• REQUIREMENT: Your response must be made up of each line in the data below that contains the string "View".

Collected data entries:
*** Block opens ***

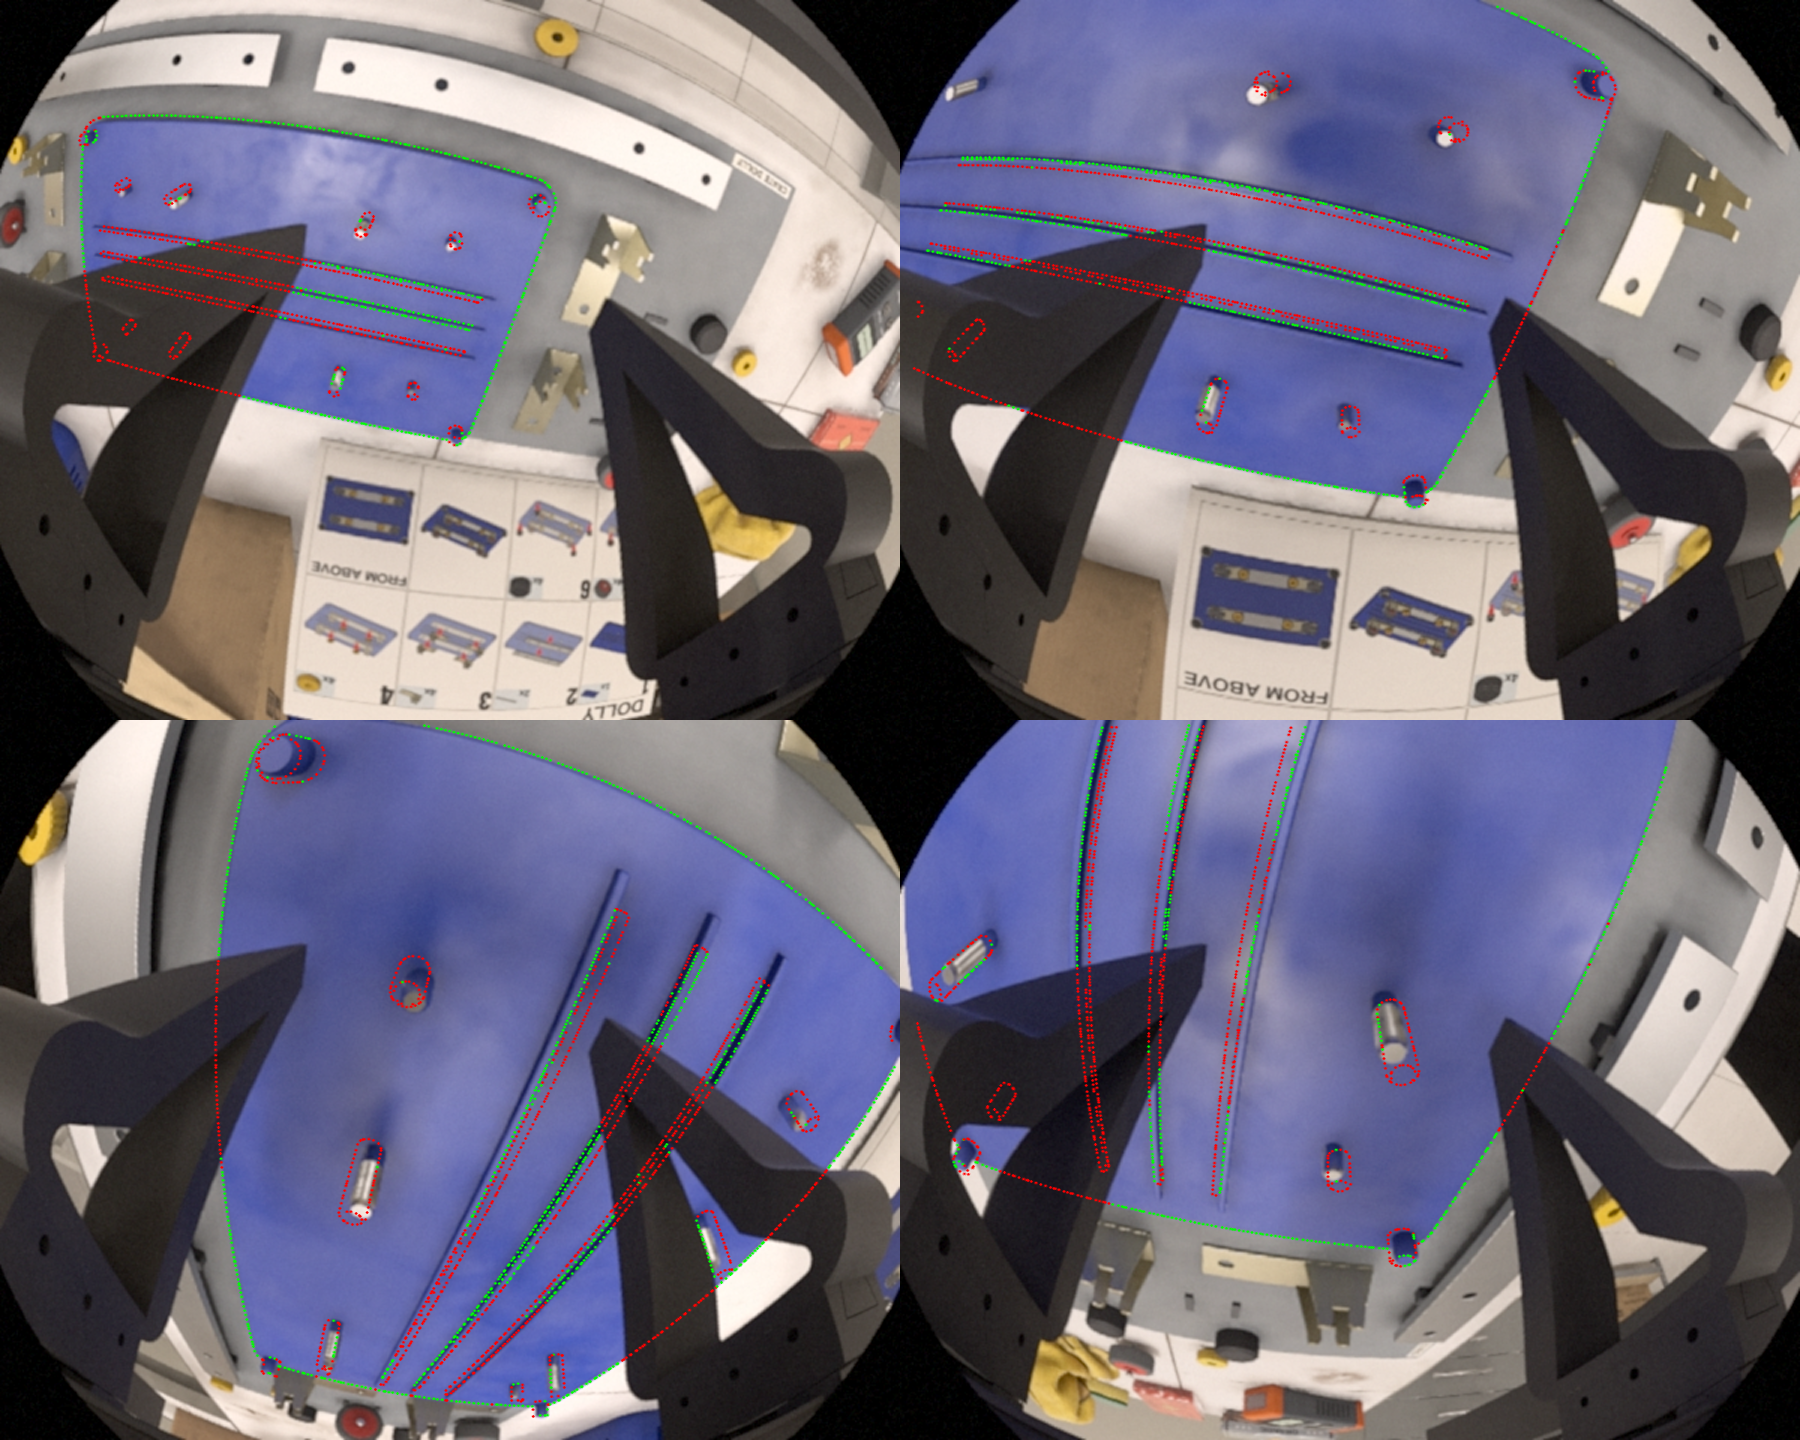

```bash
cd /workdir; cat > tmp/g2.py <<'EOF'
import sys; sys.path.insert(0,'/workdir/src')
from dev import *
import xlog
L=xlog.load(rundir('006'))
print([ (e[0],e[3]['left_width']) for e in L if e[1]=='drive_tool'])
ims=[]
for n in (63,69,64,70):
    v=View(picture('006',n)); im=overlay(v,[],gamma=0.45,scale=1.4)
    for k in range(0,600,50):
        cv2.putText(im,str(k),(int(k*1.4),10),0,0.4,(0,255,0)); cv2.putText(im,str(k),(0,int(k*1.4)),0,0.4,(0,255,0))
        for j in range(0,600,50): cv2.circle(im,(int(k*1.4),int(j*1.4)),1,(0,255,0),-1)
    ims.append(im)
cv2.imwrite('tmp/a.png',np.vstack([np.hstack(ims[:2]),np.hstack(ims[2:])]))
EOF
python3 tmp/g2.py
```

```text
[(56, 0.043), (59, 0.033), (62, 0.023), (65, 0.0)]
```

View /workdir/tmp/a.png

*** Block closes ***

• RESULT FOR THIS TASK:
    v=View(picture('006',n)); im=overlay(v,[],gamma=0.45,scale=1.4)
View /workdir/tmp/a.png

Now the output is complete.